The future base-case projection methodologies vary by sector. With one exception (described below), the
2020 base case represents predicted emissions in the absence of any further controls beyond those Federal
and State measures already promulgated, or under reconsideration before emissions processing began in July,
2012. The future base-case scenario reflects projected economic changes and fuel usage for EGU and
mobile sectors. The 2020 EGU projected inventory represents demand growth, fuel resource availability,
generating technology cost and performance, and other economic factors affecting power sector behavior. It
also reflects the expected 2020 emissions effects due to environmental rules and regulations, consent decrees
and settlements, plant closures, control devices updated since 2007, and forecast unit construction through
the calendar year 2020. In this analysis, the projected EGU emissions include the Final Mercury and Air
Toxics (MATS) rule announced on December 21, 2011 and the Final Cross-State Air Pollution Rule
(CSAPR) issued on July 6, 2011
For mobile sources (onroad, onroad rfl, nonroad, clc2rail and c3marine sectors), all national measures for
which data were available at the time of modeling have been included with the exception of the 2017 and
Later Model Year Light-Duty Vehicle Greenhouse Gas Emissions and Corporate Average Fuel Economy
Standards; Final Rule (LDGHG), published October 15, 2012. The LDGHG rule was not included in this
analysis because the rule was not signed at the time the modeling was performed, and it is expected to have
little impact on particulate matter emissions.

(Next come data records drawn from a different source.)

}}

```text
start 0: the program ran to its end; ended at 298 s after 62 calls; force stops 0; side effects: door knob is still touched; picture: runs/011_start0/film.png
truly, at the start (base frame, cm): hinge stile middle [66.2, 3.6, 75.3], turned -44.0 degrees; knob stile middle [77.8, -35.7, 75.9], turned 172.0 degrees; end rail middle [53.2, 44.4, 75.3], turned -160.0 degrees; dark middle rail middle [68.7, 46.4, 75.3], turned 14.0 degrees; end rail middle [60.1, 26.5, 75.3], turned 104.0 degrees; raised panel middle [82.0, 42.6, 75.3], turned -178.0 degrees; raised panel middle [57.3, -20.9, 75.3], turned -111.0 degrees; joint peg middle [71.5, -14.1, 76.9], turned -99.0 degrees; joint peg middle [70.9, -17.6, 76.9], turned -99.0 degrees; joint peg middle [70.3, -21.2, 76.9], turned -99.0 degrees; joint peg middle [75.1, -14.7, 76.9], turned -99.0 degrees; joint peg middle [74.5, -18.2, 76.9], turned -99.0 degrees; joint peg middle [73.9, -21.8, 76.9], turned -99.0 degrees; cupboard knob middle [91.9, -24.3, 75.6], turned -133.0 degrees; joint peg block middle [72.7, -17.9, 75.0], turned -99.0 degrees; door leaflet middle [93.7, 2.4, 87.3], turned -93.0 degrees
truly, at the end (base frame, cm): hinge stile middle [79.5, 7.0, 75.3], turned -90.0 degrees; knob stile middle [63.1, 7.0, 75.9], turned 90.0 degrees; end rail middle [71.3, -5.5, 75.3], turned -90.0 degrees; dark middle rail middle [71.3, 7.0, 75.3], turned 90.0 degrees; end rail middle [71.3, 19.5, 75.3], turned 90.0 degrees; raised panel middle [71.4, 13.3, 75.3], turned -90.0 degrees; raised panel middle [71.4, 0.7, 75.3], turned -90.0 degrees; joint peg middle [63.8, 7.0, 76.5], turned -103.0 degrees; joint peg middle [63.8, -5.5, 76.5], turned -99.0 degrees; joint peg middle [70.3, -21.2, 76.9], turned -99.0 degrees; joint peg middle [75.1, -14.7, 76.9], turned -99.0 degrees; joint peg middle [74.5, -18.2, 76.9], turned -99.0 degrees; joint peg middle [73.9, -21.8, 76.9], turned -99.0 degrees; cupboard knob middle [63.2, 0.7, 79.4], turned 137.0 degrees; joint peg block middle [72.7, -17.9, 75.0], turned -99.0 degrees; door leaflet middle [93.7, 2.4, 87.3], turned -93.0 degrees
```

For nonEGU point (ptnonipm sector) and nonpoint stationary sources (nonpt, ag, and afdust sectors), local
control programs that might have been necessary for areas to attain the 1997 PM2.5 NAAQS annual standard,
2006 PM NAAQS (24-hour) standard, and the 1997 ozone NAAQS are generally not included in the future
base-case projections for most states. One exception are some NOx and VOC reductions associated with the
New York, Virginia, and Connecticut State Implementation Plans (SIP), that were added as part of a larger
effort to start including more local control information on stationary non-EGU sources; this is described
further in Section 4.2. The following bullets summarize the projection methods used for sources in the
various sectors, while additional details and data sources are given in the following subsections and Table
4-1.
•	IPM sector (ptipm): Unit-specific estimates from IPM, version 4.10 with CSAPR and Final MATS.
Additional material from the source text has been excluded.